In this respect I consider a dense and risky business to take my own body as the main place of confrontation and communication with my own memory and suffering and most of all to articulate this in a conceptual way and so forth.

In my recent work, I try to operate within notions that emerge and coagulate in the mind and perform beyond the spectator’s understanding. Queer entails these sub-notions that cause the possibility for art to explode outward and more than before my work furthers these into language.—Alex Mirutziu

Alex Mirutziu is a Romanian artist whose work cuts across multiple domains, including conceptual writing, performance, photography, and video installations. His work endows social processes with ephemeral emergence as the man constructs in an attempt to reconfigure the relation between information and form, psychophysical language and content, challenging origins and meaning.

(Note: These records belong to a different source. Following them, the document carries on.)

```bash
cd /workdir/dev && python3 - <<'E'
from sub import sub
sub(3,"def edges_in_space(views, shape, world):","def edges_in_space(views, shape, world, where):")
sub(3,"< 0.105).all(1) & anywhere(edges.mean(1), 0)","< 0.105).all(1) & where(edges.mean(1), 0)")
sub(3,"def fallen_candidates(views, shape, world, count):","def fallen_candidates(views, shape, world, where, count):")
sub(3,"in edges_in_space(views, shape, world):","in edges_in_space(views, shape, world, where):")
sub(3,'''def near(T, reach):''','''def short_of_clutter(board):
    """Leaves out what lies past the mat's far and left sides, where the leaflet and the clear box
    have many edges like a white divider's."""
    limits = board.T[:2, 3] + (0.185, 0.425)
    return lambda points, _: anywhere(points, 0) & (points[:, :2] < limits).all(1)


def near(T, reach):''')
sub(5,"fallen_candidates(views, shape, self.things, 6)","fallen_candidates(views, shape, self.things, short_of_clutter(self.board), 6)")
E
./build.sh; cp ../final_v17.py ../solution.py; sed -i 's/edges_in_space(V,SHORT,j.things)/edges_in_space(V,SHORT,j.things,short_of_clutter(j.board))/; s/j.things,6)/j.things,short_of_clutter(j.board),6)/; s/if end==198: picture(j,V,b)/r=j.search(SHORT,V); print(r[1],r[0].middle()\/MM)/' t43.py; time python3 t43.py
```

After the disturbing solo performance, Atrocity Exhibition, in 2004, he continued his research at the University of Fine Arts in Cuenca, Spain, where his performative approach resulted in the censorship of one of his projects, which provoked strong reactions among artists and scholars in both Spain and Romania. Starting in 2004, the investigation of the real began when a new anatomical specimen emerged, Lick&Destroy, a corrupt and ambiguous approach to identity, with which Mirutziu produced himself distinctively in discontinuous, contradictory realities. In 2007, the English director, John Britton, formed an experimental master class with eight heterogeneous performers, one of which was Alex Mirutziu. Shortly after the physically intensive training, he toured England with his social-comment performance, Leave Gordon Brown Alone, produced in Liverpool, Leeds, and Berlin. He received international recognition in Madrid and Paris at Optica Video Art Festival, and was awarded Best Independent Artist. He frequently works with Grit Hachmeister, VIP group, Arandjel Bojanovic, Liviana Dan, and Noa Treister. Following his Manifest of Flaw show at Sabot in October, Alex Mirutziu presented a solo project at Rüdiger Schöttle in Munich.



Photo: 
Alex Mirutziu, Runway spill #1, 2009. HD video 02.19
min transferred on video DVD, screened on
81.5 x 61.5 x 6.5 cm LCD screen. Courtesy of the artist
and Rüdiger Schöttle Gallery.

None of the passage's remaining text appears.